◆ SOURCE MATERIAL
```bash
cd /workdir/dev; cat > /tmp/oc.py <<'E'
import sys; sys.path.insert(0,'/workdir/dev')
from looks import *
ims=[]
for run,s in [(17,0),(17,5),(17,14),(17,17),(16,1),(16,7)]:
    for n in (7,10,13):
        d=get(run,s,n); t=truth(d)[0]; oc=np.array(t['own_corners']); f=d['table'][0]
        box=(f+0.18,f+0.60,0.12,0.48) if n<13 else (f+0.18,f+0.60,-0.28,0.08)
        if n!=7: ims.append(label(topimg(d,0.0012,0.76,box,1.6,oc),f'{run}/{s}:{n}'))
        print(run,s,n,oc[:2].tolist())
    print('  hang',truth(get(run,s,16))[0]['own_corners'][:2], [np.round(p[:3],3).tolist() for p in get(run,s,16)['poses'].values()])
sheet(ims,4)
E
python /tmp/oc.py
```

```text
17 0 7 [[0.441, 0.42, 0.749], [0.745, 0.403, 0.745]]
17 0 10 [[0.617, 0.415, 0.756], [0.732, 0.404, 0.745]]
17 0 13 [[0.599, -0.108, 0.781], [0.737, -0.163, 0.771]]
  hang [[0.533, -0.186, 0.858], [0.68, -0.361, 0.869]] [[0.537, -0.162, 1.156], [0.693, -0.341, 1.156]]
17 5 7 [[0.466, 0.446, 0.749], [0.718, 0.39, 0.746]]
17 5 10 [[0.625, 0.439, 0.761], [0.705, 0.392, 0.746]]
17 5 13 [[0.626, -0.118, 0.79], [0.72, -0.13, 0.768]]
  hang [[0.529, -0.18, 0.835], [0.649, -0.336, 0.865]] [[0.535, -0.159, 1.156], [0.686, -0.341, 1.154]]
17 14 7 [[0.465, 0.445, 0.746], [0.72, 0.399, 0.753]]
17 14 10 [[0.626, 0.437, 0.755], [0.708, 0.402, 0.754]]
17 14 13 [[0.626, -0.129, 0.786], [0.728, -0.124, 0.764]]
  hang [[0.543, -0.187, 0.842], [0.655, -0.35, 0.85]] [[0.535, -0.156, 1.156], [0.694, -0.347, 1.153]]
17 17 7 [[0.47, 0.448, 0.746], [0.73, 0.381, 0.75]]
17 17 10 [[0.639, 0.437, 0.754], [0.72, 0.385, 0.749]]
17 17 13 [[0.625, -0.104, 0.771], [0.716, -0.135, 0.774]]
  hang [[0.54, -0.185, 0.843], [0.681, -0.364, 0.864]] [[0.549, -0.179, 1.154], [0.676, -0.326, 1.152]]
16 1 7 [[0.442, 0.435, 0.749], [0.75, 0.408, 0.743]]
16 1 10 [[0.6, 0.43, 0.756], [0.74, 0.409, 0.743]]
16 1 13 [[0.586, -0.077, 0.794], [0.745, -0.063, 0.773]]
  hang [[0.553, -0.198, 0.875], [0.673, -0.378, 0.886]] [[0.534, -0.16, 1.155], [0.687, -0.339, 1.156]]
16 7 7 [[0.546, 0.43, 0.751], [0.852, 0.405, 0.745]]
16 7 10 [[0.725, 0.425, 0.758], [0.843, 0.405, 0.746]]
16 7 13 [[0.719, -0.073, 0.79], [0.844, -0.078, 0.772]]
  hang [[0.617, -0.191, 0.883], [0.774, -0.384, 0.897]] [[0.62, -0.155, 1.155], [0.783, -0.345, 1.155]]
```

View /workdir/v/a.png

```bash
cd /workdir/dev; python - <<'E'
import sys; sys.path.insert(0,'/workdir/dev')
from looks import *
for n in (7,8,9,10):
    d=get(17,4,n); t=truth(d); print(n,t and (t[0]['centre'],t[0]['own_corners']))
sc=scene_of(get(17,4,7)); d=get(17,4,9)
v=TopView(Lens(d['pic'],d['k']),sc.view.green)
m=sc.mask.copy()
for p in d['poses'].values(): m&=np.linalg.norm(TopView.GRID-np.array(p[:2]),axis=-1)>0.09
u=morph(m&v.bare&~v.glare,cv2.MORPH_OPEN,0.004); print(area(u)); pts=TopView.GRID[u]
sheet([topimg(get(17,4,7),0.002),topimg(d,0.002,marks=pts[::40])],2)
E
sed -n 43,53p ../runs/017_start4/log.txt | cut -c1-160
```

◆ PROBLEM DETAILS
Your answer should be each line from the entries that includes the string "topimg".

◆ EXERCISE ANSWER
        if n!=7: ims.append(label(topimg(d,0.0012,0.76,box,1.6,oc),f'{run}/{s}:{n}'))
sheet([topimg(get(17,4,7),0.002),topimg(d,0.002,marks=pts[::40])],2)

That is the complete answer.